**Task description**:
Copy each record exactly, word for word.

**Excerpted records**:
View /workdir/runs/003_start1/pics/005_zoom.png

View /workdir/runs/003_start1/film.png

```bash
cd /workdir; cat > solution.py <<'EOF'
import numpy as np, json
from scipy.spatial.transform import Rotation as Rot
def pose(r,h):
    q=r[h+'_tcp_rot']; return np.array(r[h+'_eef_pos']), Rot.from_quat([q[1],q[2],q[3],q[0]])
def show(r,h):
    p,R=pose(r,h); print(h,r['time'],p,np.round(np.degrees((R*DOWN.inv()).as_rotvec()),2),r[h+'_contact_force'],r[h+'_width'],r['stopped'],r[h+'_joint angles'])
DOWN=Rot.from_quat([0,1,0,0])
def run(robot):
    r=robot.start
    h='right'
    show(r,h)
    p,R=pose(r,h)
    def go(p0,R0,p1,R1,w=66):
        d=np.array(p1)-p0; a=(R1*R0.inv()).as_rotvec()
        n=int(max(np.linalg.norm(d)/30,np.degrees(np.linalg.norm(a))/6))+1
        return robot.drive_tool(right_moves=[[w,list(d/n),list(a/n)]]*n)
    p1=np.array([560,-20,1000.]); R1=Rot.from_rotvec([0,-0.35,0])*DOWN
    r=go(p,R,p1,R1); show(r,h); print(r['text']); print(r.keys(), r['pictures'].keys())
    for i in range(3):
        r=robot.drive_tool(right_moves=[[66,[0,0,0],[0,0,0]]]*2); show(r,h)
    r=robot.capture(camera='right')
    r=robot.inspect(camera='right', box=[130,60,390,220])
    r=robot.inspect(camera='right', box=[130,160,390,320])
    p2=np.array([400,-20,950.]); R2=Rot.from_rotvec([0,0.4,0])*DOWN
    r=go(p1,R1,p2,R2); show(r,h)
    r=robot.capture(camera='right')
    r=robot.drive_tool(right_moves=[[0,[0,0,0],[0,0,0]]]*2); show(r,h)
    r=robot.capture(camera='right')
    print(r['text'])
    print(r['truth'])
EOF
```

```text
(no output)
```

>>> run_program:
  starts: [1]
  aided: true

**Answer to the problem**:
View /workdir/runs/003_start1/pics/005_zoom.png

View /workdir/runs/003_start1/film.png

```bash
cd /workdir; cat > solution.py <<'EOF'
import numpy as np, json
from scipy.spatial.transform import Rotation as Rot
def pose(r,h):
    q=r[h+'_tcp_rot']; return np.array(r[h+'_eef_pos']), Rot.from_quat([q[1],q[2],q[3],q[0]])
def show(r,h):
    p,R=pose(r,h); print(h,r['time'],p,np.round(np.degrees((R*DOWN.inv()).as_rotvec()),2),r[h+'_contact_force'],r[h+'_width'],r['stopped'],r[h+'_joint angles'])
DOWN=Rot.from_quat([0,1,0,0])
def run(robot):
    r=robot.start
    h='right'
    show(r,h)
    p,R=pose(r,h)
    def go(p0,R0,p1,R1,w=66):
        d=np.array(p1)-p0; a=(R1*R0.inv()).as_rotvec()
        n=int(max(np.linalg.norm(d)/30,np.degrees(np.linalg.norm(a))/6))+1
        return robot.drive_tool(right_moves=[[w,list(d/n),list(a/n)]]*n)
    p1=np.array([560,-20,1000.]); R1=Rot.from_rotvec([0,-0.35,0])*DOWN
    r=go(p,R,p1,R1); show(r,h); print(r['text']); print(r.keys(), r['pictures'].keys())
    for i in range(3):
        r=robot.drive_tool(right_moves=[[66,[0,0,0],[0,0,0]]]*2); show(r,h)
    r=robot.capture(camera='right')
    r=robot.inspect(camera='right', box=[130,60,390,220])
    r=robot.inspect(camera='right', box=[130,160,390,320])
    p2=np.array([400,-20,950.]); R2=Rot.from_rotvec([0,0.4,0])*DOWN
    r=go(p1,R1,p2,R2); show(r,h)
    r=robot.capture(camera='right')
    r=robot.drive_tool(right_moves=[[0,[0,0,0],[0,0,0]]]*2); show(r,h)
    r=robot.capture(camera='right')
    print(r['text'])
    print(r['truth'])
EOF
```

```text
(no output)
```

>>> run_program:
  starts: [1]
  aided: true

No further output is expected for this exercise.